そごう神戸店、阪急百貨店などのH2Oが引き継ぎ H2O・セブン&アイは株持ち合い

20161006そごう神戸

 阪急百貨店と阪神百貨店の経営統合によって2007年に発足したエイチ・ツー・オーリテイリング(H2O)は6日、セブン&アイ・ホールディングスと資本業務提携することで基本合意したと発表した。セブン&アイ傘下のそごう・西武が運営する神戸市内の2店舗「そごう神戸店」(中央区=写真)、「そごう西神店」(西区)に加え、「西武高槻店」(大阪府高槻市)をH2Oが引き継ぐことが柱だ。H2Oとセブン&アイの間で株式の持ち合いも実施する。

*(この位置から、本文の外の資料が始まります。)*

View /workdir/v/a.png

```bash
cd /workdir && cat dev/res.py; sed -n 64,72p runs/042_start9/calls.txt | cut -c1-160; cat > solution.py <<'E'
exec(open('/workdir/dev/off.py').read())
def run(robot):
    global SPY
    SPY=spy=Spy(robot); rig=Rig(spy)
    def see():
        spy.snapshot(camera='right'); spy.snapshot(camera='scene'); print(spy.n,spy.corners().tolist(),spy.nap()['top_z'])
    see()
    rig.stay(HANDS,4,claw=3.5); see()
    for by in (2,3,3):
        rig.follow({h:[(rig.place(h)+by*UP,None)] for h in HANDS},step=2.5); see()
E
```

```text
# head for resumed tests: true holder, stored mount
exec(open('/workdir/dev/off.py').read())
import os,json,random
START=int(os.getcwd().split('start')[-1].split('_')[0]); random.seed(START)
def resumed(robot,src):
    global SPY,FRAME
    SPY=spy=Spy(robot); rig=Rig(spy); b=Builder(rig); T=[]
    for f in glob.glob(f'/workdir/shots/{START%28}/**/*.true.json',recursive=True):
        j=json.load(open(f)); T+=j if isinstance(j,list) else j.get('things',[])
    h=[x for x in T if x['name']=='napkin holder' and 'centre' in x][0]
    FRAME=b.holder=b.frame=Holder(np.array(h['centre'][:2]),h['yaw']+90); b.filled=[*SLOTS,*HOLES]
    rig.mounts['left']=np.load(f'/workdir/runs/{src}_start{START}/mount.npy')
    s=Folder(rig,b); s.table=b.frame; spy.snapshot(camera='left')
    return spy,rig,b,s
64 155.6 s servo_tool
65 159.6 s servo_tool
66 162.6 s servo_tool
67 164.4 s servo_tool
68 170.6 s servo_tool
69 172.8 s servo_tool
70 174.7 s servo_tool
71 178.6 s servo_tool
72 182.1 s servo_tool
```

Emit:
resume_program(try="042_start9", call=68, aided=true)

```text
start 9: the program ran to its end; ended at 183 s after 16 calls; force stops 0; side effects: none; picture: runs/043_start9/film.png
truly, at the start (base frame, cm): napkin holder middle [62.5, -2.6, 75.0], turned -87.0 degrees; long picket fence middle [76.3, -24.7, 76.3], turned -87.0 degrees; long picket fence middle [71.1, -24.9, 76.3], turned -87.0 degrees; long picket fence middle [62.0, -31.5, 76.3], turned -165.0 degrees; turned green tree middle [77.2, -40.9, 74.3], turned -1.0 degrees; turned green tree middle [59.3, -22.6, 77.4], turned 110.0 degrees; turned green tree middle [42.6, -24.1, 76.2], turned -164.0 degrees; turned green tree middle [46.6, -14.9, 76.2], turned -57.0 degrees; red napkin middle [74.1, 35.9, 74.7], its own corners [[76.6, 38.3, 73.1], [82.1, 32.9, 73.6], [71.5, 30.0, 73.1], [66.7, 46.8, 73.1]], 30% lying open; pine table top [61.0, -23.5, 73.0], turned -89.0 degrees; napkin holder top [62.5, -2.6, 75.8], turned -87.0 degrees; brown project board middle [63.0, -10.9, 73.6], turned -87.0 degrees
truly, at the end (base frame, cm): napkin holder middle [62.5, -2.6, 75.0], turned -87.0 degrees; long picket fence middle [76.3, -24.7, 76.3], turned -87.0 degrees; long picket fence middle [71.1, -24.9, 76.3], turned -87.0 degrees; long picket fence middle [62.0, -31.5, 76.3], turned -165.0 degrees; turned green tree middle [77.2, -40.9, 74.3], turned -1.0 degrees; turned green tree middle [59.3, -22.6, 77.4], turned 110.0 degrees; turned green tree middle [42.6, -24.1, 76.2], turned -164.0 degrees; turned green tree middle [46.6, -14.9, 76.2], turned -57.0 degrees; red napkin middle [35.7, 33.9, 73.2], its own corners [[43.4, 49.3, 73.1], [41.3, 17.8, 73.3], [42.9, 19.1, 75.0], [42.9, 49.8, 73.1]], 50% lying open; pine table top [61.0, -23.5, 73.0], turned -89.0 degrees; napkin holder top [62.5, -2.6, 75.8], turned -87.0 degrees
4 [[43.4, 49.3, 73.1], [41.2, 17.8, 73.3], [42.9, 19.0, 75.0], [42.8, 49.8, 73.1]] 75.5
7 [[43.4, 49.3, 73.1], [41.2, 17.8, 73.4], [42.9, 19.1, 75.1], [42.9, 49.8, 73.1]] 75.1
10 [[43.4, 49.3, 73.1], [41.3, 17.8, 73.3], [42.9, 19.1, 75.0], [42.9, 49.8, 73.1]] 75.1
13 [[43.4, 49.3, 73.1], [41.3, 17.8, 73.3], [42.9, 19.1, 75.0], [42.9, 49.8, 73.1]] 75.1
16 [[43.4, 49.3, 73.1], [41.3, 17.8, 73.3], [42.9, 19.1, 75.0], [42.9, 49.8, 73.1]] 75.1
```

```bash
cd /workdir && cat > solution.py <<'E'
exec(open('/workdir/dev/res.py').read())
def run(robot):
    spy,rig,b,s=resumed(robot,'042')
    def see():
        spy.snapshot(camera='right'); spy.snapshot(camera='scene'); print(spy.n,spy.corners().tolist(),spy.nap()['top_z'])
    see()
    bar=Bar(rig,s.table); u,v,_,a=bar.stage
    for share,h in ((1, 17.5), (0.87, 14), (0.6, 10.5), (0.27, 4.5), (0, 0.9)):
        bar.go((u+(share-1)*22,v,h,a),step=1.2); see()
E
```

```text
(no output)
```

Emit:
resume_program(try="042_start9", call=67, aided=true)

 セブン&アイが同日発表した2016年3〜8月期の連結決算では、そごう・西武による百貨店事業の営業損益が18億円の赤字だった。既存店売上高の減少に加え粗利益率が悪化、子会社で雑貨のロフトも減益。赤字幅は前年同期の8億6900万円から悪化し、百貨店事業は見直す必要があった。近畿圏では東京の店作りのノウハウが活かしにくいこともあり、地元を知る企業に運営を任せるのが得策と考えたようだ。

 一方、H2Oはハーバーランド(神戸市中央区)にあった神戸阪急を2012年3月に閉店して以来、百貨店事業では神戸地域に店舗がなくなっていた。1995年の阪神淡路大震災までは阪急電鉄の神戸三宮駅ビルに百貨店「三宮阪急」があったが、新たに阪急電鉄が計画した同駅の駅ビルはホテルとオフィスが主体。このため、そごう神戸店の引き継ぎが三宮駅前の一等地に店舗を獲得する格好の機会になるとみられる。

 店舗の引き継ぎに加え、近畿圏のコンビニエンスストア「セブンイレブン」では、H2Oのポイントサービスである「Sポイント」を導入。その他にも両社の顧客にとってメリットがあるような相乗効果のあるサービスを考えることでも合意したという。

 H2Oの発行済み株式数の3%程度の金額を念頭に両社で株式を持ち合うことで、事業を円滑に進めるきっかけにもするという。5日終値時点では57億円程度になるようだ。今後は基本合意に基づいて協議し、正式な契約に結び付ける。